I’m a hard sell on sexploitation pictures. Pure sexploitation, that is. I can take in something like nunsploitation or nazisploitation movies because they have an absurdist edge that separates them from the regular boobs and bush sex romps. You know, there’s something else at work that makes them more than really soft porn. Which brings me to my official stance on sexploitation: Make a porno or don’t. In some cases, distributors of sexploitation flicks like the Black Emanuelle movies and Thriller: A Cruel Picture, went back and inserted hardcore penetration shots to serve certain international markets that weren’t quite as strict about up-close, unsimulated sex in theatrical releases but for the most part, you get Dyanne Thorne writhing around in some of the most unarousing scenes you’re likely to find in a movie.
At the same time, some of the outer limits of sexploitation and some of the crossovers, have managed to sneak some really perverse content into their movies or take a really banal and cliche subject, such as a young woman’s descent into depravity and addiction thanks to a life of prostitution, and make it really stand out as something more than just a cheap excuse for full frontal nudity. Such is the case with Hanna D.: The Girl From Vondel Park.
Hanna begins the movie as a doe-eyed teenager being pimped to perverts on a Dutch train in order to support her histrionic mother’s staggering dependence on alcohol. Her mother, naked through most her scenes, lurches around the set, tears streaming down her face, screaming about how ungrateful her prostitute daughter is for everything she’s done for her. It’s ironic, really. It doesn’t take long for Hanna to fall in with a sleazy pimp and narrowly avoid being raped by her mother’s boyfriend for whom she provided an upskirt shot ealier in the movie. Soon after her hopes of falling into film as a nude body double, she hooks up with heroin and then falls madly in love with a normal guy, seemingly in the span of a single day set to the tune of the cheesiest love song ever recorded. Her downward spiral continues, however, and it’s not long before her addiction winds her up in jail and then later stumbling around her boyfriend’s house, vomiting on everything while deep in throes of withdrawal. It’s a real bummer.

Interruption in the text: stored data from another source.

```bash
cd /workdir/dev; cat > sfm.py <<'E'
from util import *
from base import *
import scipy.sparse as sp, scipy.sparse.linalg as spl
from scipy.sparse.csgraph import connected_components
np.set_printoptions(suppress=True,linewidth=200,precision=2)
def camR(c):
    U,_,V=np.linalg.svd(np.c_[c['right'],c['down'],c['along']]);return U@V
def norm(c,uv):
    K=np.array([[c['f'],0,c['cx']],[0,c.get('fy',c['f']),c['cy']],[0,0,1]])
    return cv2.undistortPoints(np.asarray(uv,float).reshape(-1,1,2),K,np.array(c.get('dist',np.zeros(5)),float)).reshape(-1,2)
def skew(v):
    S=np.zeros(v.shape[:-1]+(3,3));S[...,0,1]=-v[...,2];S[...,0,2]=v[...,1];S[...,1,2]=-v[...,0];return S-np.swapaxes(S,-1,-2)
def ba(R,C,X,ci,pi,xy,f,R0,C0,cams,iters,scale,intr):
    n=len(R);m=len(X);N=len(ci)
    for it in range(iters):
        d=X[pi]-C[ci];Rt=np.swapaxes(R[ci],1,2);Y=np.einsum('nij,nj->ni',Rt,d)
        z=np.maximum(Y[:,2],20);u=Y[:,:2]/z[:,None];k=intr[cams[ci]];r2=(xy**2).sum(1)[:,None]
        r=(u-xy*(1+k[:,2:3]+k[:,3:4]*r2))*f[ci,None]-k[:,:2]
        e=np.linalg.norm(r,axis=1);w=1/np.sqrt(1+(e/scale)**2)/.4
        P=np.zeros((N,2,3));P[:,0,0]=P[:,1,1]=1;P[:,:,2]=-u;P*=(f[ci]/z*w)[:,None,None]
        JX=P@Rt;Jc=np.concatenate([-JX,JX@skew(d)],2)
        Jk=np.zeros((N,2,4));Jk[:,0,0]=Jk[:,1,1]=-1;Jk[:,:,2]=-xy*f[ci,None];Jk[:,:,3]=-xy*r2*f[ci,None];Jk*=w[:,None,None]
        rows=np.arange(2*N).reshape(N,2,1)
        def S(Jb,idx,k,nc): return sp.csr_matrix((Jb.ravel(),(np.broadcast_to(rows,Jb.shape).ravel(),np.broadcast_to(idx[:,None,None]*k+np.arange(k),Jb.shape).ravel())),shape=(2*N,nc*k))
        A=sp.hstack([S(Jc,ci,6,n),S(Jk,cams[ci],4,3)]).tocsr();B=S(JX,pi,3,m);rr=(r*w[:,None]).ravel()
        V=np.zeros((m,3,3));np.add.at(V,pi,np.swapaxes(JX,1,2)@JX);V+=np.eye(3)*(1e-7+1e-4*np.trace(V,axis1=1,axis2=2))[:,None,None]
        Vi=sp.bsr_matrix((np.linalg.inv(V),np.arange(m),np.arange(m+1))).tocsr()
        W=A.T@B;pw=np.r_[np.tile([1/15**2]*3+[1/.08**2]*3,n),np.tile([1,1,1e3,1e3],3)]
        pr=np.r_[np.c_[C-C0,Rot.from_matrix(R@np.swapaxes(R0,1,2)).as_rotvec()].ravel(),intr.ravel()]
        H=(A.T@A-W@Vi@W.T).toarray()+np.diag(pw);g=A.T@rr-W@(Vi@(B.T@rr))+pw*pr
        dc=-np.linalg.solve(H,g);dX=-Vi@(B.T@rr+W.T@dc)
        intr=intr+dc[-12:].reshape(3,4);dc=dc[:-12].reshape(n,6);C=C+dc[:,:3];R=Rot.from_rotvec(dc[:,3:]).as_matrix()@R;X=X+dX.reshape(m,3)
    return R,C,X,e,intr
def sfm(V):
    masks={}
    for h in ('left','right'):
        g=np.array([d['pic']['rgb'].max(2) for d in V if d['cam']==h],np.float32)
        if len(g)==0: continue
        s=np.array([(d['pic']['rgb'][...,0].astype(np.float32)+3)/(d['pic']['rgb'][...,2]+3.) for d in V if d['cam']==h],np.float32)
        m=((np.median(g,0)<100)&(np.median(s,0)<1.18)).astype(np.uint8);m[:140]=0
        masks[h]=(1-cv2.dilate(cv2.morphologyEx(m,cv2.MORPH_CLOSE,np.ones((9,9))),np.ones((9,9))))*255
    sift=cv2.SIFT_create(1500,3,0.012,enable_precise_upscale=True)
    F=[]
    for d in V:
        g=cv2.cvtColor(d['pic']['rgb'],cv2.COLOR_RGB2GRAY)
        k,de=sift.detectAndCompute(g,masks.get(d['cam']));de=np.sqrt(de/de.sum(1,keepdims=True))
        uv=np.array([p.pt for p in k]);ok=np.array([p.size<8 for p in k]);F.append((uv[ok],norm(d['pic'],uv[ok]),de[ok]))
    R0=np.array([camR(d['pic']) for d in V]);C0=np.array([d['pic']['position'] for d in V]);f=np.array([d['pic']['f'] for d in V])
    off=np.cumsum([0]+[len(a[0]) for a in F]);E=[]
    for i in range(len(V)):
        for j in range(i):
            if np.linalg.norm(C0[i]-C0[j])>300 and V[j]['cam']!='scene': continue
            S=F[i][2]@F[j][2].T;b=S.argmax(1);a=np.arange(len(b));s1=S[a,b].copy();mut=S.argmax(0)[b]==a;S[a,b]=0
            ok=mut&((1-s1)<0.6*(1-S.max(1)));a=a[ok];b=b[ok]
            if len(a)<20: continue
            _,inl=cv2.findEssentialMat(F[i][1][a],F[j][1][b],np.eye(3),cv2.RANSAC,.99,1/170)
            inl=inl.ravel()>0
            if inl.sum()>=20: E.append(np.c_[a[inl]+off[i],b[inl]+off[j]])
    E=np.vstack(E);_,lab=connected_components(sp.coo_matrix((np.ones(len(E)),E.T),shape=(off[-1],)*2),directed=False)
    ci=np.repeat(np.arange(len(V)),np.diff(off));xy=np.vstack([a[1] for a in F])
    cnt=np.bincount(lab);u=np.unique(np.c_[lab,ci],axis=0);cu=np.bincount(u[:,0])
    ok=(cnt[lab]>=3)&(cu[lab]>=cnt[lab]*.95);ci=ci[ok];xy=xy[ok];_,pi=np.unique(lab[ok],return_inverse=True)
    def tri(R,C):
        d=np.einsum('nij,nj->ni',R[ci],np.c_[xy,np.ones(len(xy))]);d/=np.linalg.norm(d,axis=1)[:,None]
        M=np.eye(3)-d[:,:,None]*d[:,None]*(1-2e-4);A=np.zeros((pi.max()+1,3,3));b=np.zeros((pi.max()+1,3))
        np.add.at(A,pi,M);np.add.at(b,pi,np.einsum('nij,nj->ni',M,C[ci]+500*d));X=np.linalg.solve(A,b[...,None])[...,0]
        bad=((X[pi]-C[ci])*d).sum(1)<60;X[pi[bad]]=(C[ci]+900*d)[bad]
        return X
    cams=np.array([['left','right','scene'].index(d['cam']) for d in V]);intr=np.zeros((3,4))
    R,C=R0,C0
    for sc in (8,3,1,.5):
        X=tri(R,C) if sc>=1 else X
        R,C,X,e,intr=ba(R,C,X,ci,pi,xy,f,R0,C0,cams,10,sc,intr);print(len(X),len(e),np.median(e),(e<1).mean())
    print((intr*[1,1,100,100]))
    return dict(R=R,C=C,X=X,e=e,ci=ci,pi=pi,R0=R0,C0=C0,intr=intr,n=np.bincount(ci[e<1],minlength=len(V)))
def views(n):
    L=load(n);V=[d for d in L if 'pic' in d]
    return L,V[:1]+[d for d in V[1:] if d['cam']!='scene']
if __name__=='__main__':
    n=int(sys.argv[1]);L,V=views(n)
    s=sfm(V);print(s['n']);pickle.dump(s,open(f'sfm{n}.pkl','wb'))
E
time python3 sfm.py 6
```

Ordinarily, I wouldn’t give the time of day to a plot like that. I’ve seen it a million times and I don’t necessarily watch movies to soak myself in someone else’s dramatic depression, but Hanna D. is only a sober portrayal of a life burning out slowly on the surface. Beneath its melodrama is a sleazy layer of gratuitous nudity, sparing no opportunity to show leading actress Ann-Gisel Glass in full frontal glory. Yet, the mission of sexploitation pictures, to arouse your most basic instincts is crushed under the iron heel of an exploitation movie trying to be many things at once.
An exploitation of the film, Christiane F., about the actual life of a teenage prostitute/drug addict in Germany, Hanna D. has all the requirements of a good girl gone bad story but director, Rino Di Silvestro’s narrative is so disjointed that it’s difficult to tell how long any of this is taking. Whether that’s a matter of a weak script of really bad editing is a matter of debate. The film’s editor, after all, is one Bruno Mattei, a man capable of poisoning any movie that he’s involved with no matter what he’s doing. Hanna D. is also plagued with filler. There are scenes which introduce nameless characters and seem to carry with them some kind of subplot that never emerges. A drug dealer early on is seen being chased, presumably by his suppliers that he owes money to, but he disappears soon after being beaten up. It’s not clear if he’s even named.
Director, Rino Di Silvestro is just like any other Italian exploitation filmmaker. He’s not particularly good at what he does, his script is crap and the cast is a bizarre mix of overactors struggling with a strange script that is little more than an excuse to get its cast naked but believe it or not, this is a strength for the movie as a whole. Hanna D. falls into the so bad it’s good category with the greatest of ease. Hanna’s mother is laughably awful, constantly nude, always feeling herself up and yelling about how she used to be beautiful. Hanna’s boyfriend after finally wrestling her to the ground while she’s freaking out, hungry for smack and her mouth covered in vomit lays a deep, passionate kiss on her and their entire courtship, seemingly spanning a single afternoon in Amsterdam is made up of clips of Hanna charging into groups of pigeons. It’s not without its horrific moments, either. Hanna starts to withdraw in jail and in the absence of a guard, her cellmates suddenly bend one of the girls in the prison over, throw up her skirt and pull a capsule containing smack from her ass. Mind you, this is not implied, this is shown in explicit, up close and remarkably hairy detail.
Hanna’s age is tough to determine. She’s supposed to be a teenager, but Glass is, a very pretty woman, doesn’t sell the teen in trouble role well at all. She’s very easy on the eyes, though. It’s also never clear how long any of this is taking. For all I know, the entire running time could be spanning a single, very bad week in the life of Hanna D. and I would be none the wiser. Hanna is stocked with some really funny characters and surreal moments of outrageous insanity that make it worthwhile for fans of sleaze and trash but what is supposed to be a stone faced fable is laughably awful and hilariously acted.